Dal momento che 300 milioni di euro erano già stati precedentemente annunciati dall’UE, con la nuova manovra il blocco ha promesso di fornire ulteriori 700 milioni di euro di aiuti di emergenza all’Afghanistan e ai Paesi vicini, che accoglieranno i rifugiati in fuga dal dominio talebano. Von der Leyen ha specificato che l’impegno finanziario europeo andrà a beneficio della popolazione locale. “Dobbiamo fare tutto il possibile per evitare un grave collasso umanitario e socio-economico in Afghanistan. Dobbiamo farlo in fretta. Siamo stati chiari sulle nostre condizioni per qualsiasi impegno con le autorità afghane, compreso il rispetto dei diritti umani”, ha affermato la presidente della Commissione europea in una dichiarazione. “Finora, le notizie parlano da sole.
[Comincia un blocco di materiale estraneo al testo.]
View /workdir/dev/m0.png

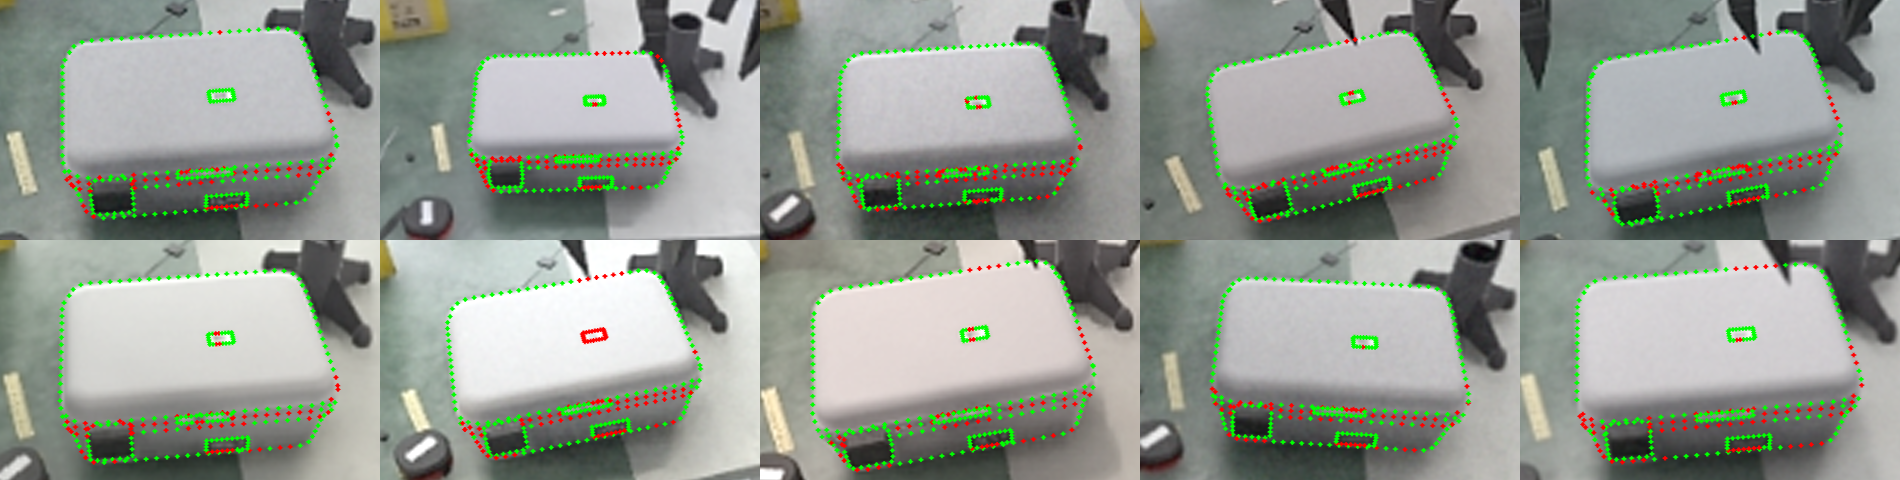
Ma il popolo afghano non dovrebbe pagare il prezzo delle azioni dei talebani. Questo è il motivo per cui il pacchetto di sostegno afghano è per il popolo afghano e i suoi vicini, che sono stati i primi a fornire aiuto”, ha aggiunto. Von der Leyen ha sottolineato che i fondi dell’UE rappresentano un “sostegno diretto” agli afghani e saranno convogliati alle organizzazioni internazionali che lavorano sul campo, non al governo ad interim dei talebani, che Bruxelles non riconosce.

La conferenza di martedì è arrivata mentre i talebani tenevano i loro primi colloqui faccia a faccia, poco prima dell’inizio del G20 straordinario, con una delegazione congiunta UE-USA in Qatar, a Doha. Si è trattato del primo incontro fra la delegazione europea e quella dei talebani, con la partecipazione degli Stati Uniti, e della prima riunione tripartita in questo formato dalla presa di Kabul, il 15 agosto scorso. Tra i temi al centro dei colloqui ci sono stati gli aiuti umanitari, la lotta al terrorismo, le evacuazioni dall’Afghanistan e i diritti delle donne e delle minoranze. Poco prima dell’inizio dell’incontro, il ministro degli Esteri talebano, Amir Khan Muttaqi, aveva dichiarato che il governo è intenzionato ad instaurare “relazioni positive con il mondo intero”, relazioni che considera utili per “salvare l’Afghanistan dall’instabilità”.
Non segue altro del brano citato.